Markus 9:30-37
Yesus dan murid-murid-Nya berangkat dari situ dan melewati Galilea, dan Yesus tidak mau hal itu diketahui orang; sebab Ia sedang mengajar murid-murid-Nya. Ia berkata kepada mereka: “Anak Manusia akan diserahkan ke dalam tangan manusia, dan mereka akan membunuh Dia, dan tiga hari sesudah Ia dibunuh Ia akan bangkit.” Mereka tidak mengerti perkataan itu, namun segan menanyakannya kepada-Nya.
Kemudian tibalah Yesus dan murid-murid-Nya di Kapernaum. Ketika Yesus sudah di rumah, Ia bertanya kepada murid-murid-Nya: “Apa yang kamu perbincangkan tadi di tengah jalan?” Tetapi mereka diam, sebab di tengah jalan tadi mereka mempertengkarkan siapa yang terbesar di antara mereka. Lalu Yesus duduk dan memanggil kedua belas murid itu. Kata-Nya kepada mereka: “Jika seseorang ingin menjadi yang terdahulu, hendaklah ia menjadi yang terakhir dari semuanya dan pelayan dari semuanya.” Maka Yesus mengambil seorang anak kecil dan menempatkannya di tengah-tengah mereka, kemudian Ia memeluk anak itu dan berkata kepada mereka: “Barangsiapa menyambut seorang anak seperti ini dalam nama-Ku, ia menyambut Aku. Dan barangsiapa menyambut Aku, bukan Aku yang disambutnya, tetapi Dia yang mengutus Aku.”
***
Sambil berjalan bersama Yesus menuju salib, para murid belajar tentang jalan salib. Inti pelajaran itu adalah: Di Yerusalem, Anak Manusia harus menderita dan dibunuh manusia, tetapi akan dimuliakan Allah dalam kebangkitan-Nya. Apakah para murid memahami hal itu? Sama sekali tidak!
Pertama, mereka tidak mengerti perkataan Yesus, tetapi tidak berani bertanya kepada-Nya. Ini contoh murid yang apatis. Mereka tidak ingin belajar dan terpenjara dalam pandangan sendiri. Mereka sudah punya konsep baku tentang Mesias sebagai raja yang jaya, yang menang dan mengusir penjajah, lalu membentuk negara yang merdeka. Tentu saja mereka berharap menjadi staf pemerintahan dan eselon atas. Karena itu, apa pun yang dikatakan sang Guru cukup didengarkan saja, tanpa perlu diamini atau diyakini, apalagi dijalani. Mereka juga takut dibentak dan dimarahi seperti yang dialami Petrus sebelumnya, sehingga memilih diam.

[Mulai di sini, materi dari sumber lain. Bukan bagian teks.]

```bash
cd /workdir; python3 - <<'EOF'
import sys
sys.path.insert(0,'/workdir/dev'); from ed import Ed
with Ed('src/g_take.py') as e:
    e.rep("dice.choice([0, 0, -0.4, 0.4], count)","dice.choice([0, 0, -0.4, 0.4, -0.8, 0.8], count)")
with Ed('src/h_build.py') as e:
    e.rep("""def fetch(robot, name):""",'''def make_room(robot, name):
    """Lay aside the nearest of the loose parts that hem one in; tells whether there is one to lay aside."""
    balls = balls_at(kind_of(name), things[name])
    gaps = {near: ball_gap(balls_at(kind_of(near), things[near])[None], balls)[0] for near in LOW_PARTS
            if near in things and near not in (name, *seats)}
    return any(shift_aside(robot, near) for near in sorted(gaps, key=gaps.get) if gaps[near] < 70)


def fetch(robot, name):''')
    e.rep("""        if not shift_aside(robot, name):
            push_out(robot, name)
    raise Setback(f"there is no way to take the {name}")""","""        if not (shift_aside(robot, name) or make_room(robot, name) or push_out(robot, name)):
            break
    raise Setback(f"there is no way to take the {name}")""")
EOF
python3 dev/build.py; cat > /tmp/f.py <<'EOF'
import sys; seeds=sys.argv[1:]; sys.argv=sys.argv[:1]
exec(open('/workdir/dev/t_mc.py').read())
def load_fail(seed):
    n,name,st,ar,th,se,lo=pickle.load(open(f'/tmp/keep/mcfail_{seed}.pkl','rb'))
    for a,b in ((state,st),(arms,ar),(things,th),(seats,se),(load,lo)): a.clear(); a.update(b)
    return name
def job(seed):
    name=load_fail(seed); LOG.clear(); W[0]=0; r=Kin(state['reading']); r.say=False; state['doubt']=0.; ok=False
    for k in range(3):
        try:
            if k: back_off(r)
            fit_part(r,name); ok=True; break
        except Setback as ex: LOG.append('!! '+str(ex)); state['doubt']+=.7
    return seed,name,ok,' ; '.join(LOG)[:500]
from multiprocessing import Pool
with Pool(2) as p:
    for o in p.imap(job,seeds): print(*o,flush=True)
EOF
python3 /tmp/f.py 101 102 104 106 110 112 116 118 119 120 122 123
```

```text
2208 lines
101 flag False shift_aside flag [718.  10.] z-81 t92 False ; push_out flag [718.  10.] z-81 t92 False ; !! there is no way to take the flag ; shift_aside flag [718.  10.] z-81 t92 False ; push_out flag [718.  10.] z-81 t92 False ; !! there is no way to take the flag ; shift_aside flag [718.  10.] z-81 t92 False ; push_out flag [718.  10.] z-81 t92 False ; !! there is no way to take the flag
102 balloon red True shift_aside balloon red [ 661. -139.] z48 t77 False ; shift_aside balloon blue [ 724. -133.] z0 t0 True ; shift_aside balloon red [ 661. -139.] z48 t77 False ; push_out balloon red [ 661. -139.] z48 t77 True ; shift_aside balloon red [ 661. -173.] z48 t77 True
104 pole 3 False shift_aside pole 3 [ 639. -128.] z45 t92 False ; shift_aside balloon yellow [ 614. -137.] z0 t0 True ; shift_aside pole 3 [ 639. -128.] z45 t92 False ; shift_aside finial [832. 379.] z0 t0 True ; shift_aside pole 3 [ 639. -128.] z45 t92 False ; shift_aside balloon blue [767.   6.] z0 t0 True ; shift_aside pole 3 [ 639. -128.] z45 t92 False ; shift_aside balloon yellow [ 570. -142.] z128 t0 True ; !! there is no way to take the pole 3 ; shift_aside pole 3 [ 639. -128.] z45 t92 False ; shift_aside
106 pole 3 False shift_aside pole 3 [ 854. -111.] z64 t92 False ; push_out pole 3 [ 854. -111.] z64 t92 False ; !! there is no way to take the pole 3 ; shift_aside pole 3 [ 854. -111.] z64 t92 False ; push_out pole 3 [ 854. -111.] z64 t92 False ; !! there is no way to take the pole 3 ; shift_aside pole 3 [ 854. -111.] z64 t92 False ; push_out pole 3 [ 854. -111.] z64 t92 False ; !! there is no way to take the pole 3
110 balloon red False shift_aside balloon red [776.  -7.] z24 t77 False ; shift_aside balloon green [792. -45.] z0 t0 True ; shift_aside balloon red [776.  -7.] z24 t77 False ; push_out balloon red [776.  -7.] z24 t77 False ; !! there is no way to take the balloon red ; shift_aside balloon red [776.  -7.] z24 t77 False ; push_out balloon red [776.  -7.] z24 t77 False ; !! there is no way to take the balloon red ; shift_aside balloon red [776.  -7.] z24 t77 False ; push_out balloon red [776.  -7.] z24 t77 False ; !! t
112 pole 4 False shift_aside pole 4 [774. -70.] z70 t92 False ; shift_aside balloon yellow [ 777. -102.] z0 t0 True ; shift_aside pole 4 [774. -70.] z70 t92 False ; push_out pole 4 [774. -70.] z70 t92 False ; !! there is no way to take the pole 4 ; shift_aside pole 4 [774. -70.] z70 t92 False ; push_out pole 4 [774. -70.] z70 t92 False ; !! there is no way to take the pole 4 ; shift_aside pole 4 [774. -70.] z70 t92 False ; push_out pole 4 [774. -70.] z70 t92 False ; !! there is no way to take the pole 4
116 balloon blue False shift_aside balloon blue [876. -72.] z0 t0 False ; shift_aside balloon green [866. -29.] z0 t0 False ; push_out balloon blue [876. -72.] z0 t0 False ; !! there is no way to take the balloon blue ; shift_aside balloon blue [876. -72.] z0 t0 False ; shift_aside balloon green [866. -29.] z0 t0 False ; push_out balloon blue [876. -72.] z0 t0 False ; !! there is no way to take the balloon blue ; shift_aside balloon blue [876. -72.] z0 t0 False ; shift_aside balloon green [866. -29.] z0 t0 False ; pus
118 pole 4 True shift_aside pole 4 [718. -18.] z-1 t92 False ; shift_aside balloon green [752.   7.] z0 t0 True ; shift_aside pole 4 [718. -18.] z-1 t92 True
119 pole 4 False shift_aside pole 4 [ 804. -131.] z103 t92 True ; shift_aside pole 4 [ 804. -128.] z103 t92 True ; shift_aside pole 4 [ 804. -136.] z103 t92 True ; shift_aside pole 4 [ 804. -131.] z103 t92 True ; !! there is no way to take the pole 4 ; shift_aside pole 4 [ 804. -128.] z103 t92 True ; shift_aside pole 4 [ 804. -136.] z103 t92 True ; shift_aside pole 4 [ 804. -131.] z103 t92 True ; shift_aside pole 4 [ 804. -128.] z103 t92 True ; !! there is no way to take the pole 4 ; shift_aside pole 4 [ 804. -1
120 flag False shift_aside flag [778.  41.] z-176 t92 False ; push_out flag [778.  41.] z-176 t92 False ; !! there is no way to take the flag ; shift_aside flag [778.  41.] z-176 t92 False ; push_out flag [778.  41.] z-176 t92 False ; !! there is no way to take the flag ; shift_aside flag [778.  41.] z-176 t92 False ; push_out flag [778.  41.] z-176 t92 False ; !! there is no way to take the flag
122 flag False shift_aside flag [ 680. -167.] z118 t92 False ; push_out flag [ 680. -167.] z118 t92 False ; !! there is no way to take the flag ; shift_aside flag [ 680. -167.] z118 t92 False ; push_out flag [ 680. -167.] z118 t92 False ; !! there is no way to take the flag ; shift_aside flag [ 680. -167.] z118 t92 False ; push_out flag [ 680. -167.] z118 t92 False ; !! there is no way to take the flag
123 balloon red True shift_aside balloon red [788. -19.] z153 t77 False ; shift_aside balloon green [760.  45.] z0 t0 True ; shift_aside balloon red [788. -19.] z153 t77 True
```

Kedua, mereka bertengkar tentang siapa yang terbesar di antara mereka. Ini ironi yang tajam. Sementara berjalan bersama Yesus ke Yerusalem, mendengar pengajaran-Nya tentang salib dan kebangkitan, para murid justru bertengkar tentang pangkat dan jabatan. Di jalan salib, mereka justru meributkan kursi dan posisi. Menjadi tuan dan disapa “yang mulia” atau “yang terhormat” adalah dambaan manusia sepanjang masa. Ambisi akan posisi dan “menjadi penting” tertanam dalam diri kita. Kalau ditanya, seperti para murid, kita tentu akan diam saja, malu-malu tetapi mau. Dalam kenyataan, ambisi itu mewarnai semua tingkah laku kita, bahkan juga berada di balik semua kegiatan yang berlabel mulia, seperti pelayanan, misi, pewartaan, dan lain-lain.
Ketiga, berhadapan dengan “pandemi ambisi” seperti itu, Yesus pun menegaskan pelayanan. Inti pertanyaan Yesus tetap abadi: Kita melayani siapa? Kita melayani ambisi sendiri atau melayani Allah dan misi-Nya? Yesus menawarkan cara pandang baru dan radikal, yang berbeda dari konteks zaman-Nya yang amat mengagungkan posisi dan kedudukan. Para murid dan jemaat-Nya harus tampil beda. Carilah tempat yang terakhir, berlombalah untuk menjadi pelayan! Tentu ini tidak mudah!
Karena itu, Yesus menguatkan ajaran-Nya dengan sebuah gambaran: Ia menempatkan seorang anak di tengah. Mungkin anak itu adalah remaja yang menjadi pelayan dan pembantu di rumah itu. Dari segi usia, ia tidak punya kuasa dan tidak diperhitungkan. Dari segi pekerjaan, ia hanya melayani para tuannya dalam rumah. Yesus lalu memeluknya. Mengapa? Karena anak itu persis memerankan apa yang menjadi inti karya Yesus, yakni melayani manusia. Anak itu juga kiranya menjadi model murid sejati: Hanya melayani, tanpa ambisi akan kursi dan posisi.